Stiamo parlando in fondo dell’unico pilota che è riuscito seriamente a mettere in difficoltà Marquez, l’unico che lo ha battuto in pista più volte nel corpo a corpo. A sorridere all’alfiere della Rossa poi ci pensa anche l’aritmetica.

Per chi vedesse ancora un Dovizioso in affanno basta far presente, infatti, che in questo 2019 sinora sono già 54 i punti ottenuti, la sua seconda miglior partenza in 12 anni di MotoGP dopo i 60 punti del 2015 dove però il caro Dovi non riuscì a vincere nemmeno una gara, ma portò a casa solo, si fa per dire, tre secondi posti. Se estendiamo il discorso all’intera sua carriera poi solo in un’altra annata troviamo uno scatto migliore ad inizio stagione e stiamo parlando del magico 2004 dove DesmoDovi portò a casa a fine anno il titolo Mondiale in 125. In quel frangente l’italiano mise in cascina 63 punti nelle prime tre gare.

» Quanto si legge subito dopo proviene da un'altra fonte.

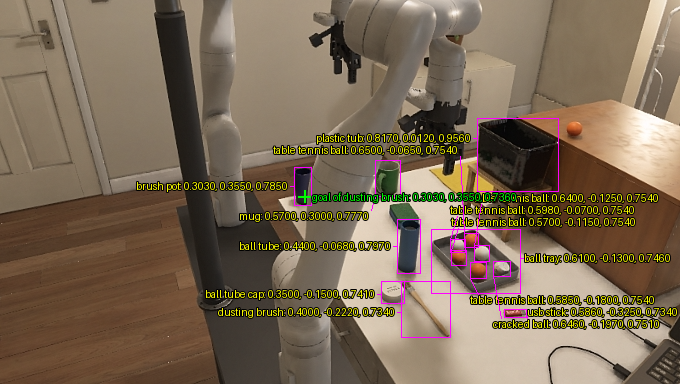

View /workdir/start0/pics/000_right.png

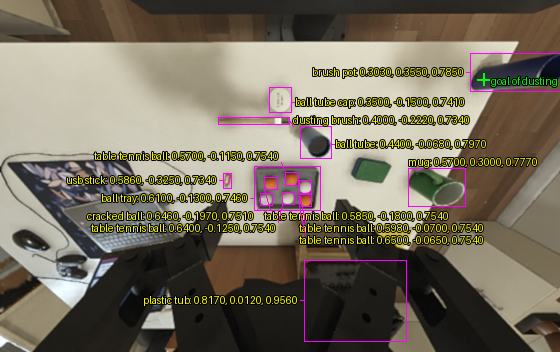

Lasciando i numeri e soffermandoci sulla pista, questa ci racconta di una Ducati in grande forma e di un Dovizioso altrettanto in palla. Pista come quella di Austin o quella argentina non sono mai andate giù sia al pilota italiano che alla moto di Borgo Panigale, quindi è decisamente importantissimo essere usciti da due tracciati, sulla carta sfavorevoli, addirittura con la testa del Mondiale in tasca.

Andrea magari non è il favorito numero uno per questo titolo, ma se fa la differenza sulle sue piste e continua ad avere questo tipo di continuità su circuiti a lui poco congeniali, siamo certi che darà molto fastidio nella corsa alla corona iridata. Forse però è meglio così, meglio lasciare i titoli e gli elogi agli altri, Andrea però c’è e non è mai stato così forte, sono tutti avvisati.